High HDL cholesterol levels cardioprotective in tofacitinib-treated RA patients
Increases in levels of high-density lipoprotein (HDL-C) but not low-density lipoprotein (LDL-C) or total cholesterol (TC) after 24 weeks of tofacitinib treatment translate to a lower risk of future major adverse cardiovascular events (MACEs), according to a study.
Researchers conducted a posthoc analysis of six phase III trials and two long‐term extension studies over 7 years involving patients with moderately to severely active RA receiving ≥1 tofacitinib dose. Cox regression models were used to evaluate associations between baseline variables and time to first MACE following 24 weeks of tofacitinib initiation.
A total of 52 MACEs occurred over 12,873 patient‐years of exposure, with an incidence rate of 0.4 patient with events/100 patient‐years.

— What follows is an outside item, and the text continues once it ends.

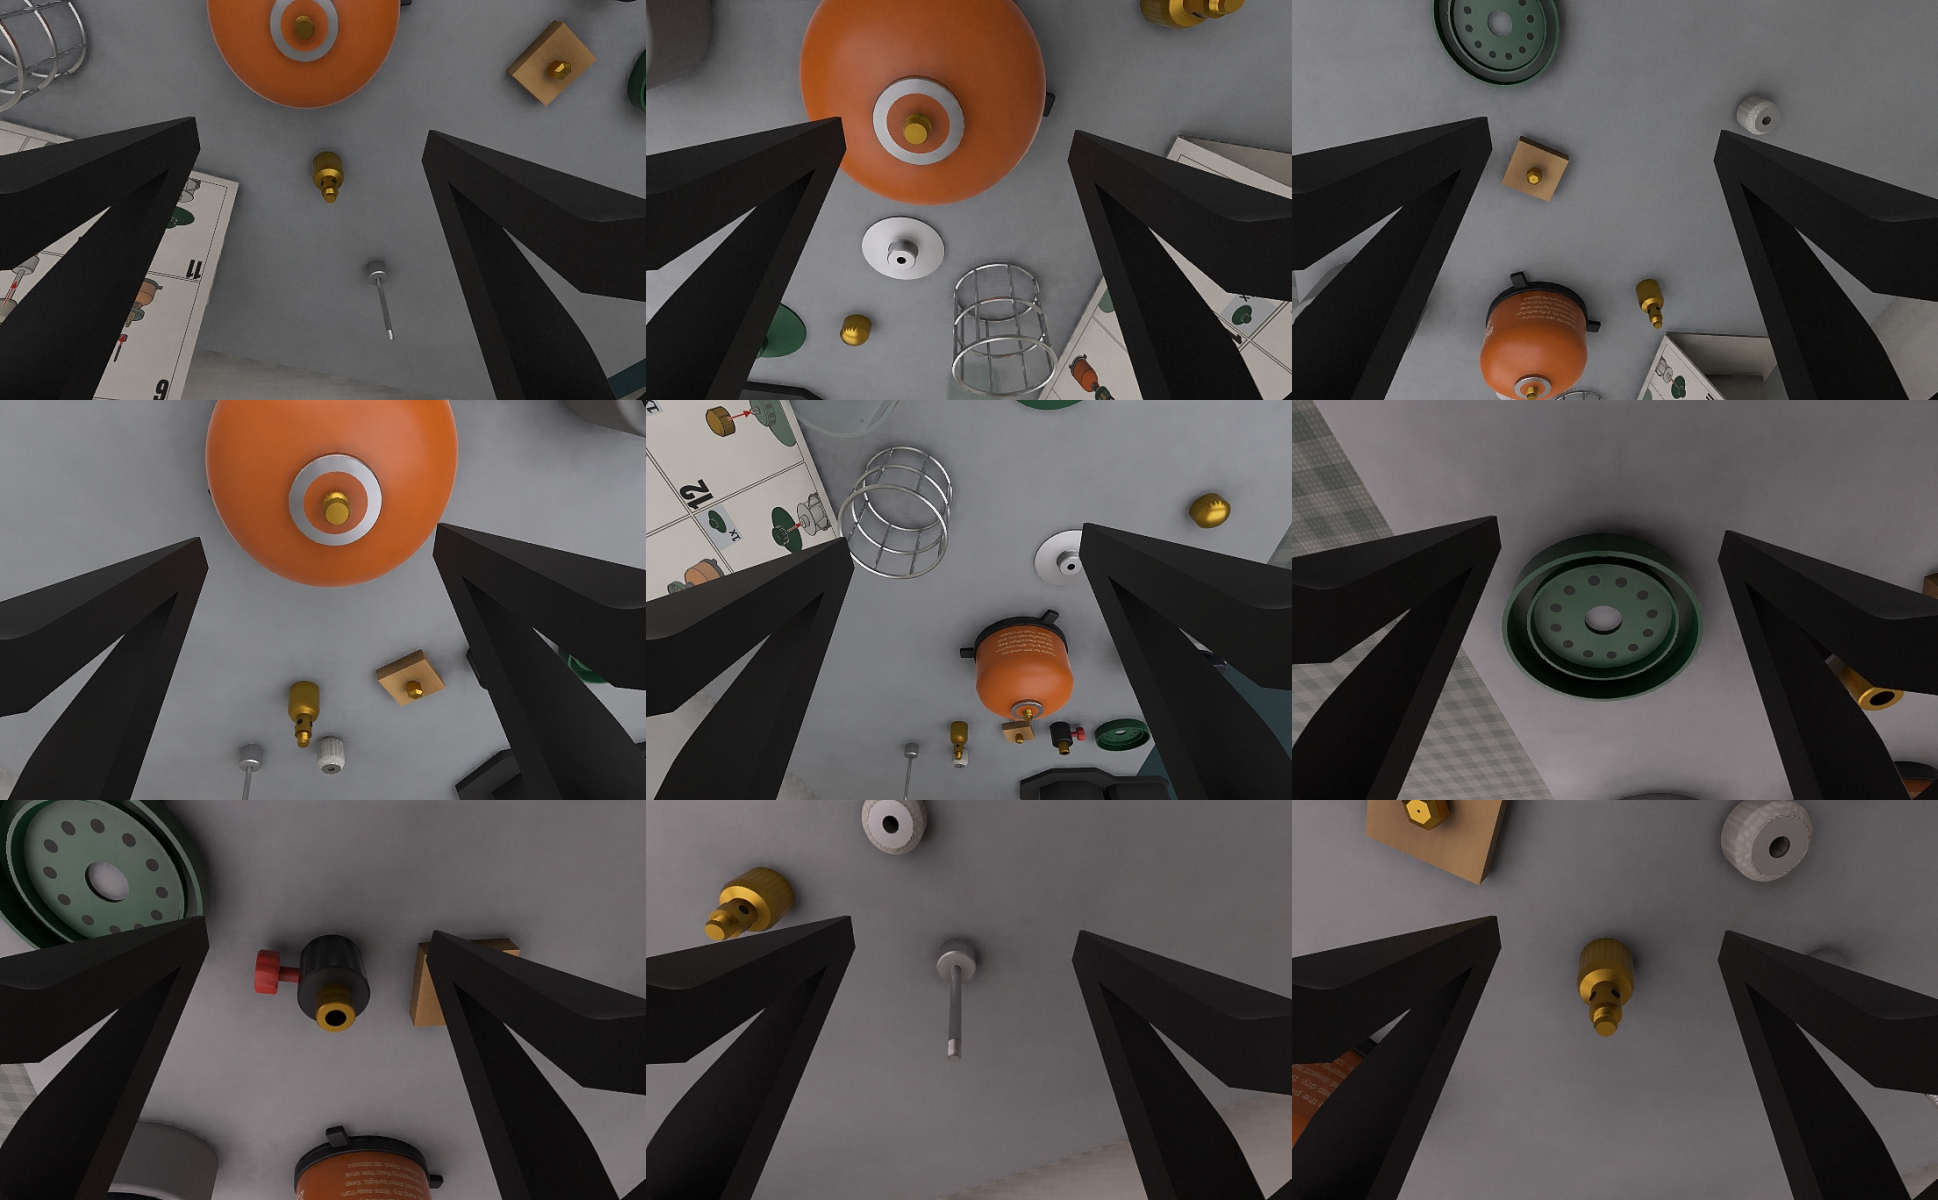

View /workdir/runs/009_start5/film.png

In univariable analyses of baseline variables, traditional cardiovascular risk factors, as well as use of corticosteroid and statin, emerged as risk factors for MACE risk in RA. No such associations were obtained for disease activity and inflammation measures.
In subsequent multivariable analyses, baseline age, hypertension and TC/HDL‐C remained significantly associated with the risk of MACE. Conversely, HDL‐C increases and TC/HDL‐C decreases after 24 weeks of tofacitinib treatment conferred a protective benefit. Changes in TC, LDL‐C and disease activity measures had no effect on MACE risk.
Finally, erythrocyte sedimentation rate increases trended with increased future MACE risk.
Researchers stressed the need for more data to further evaluate the cardiovascular safety of tofacitinib for RA.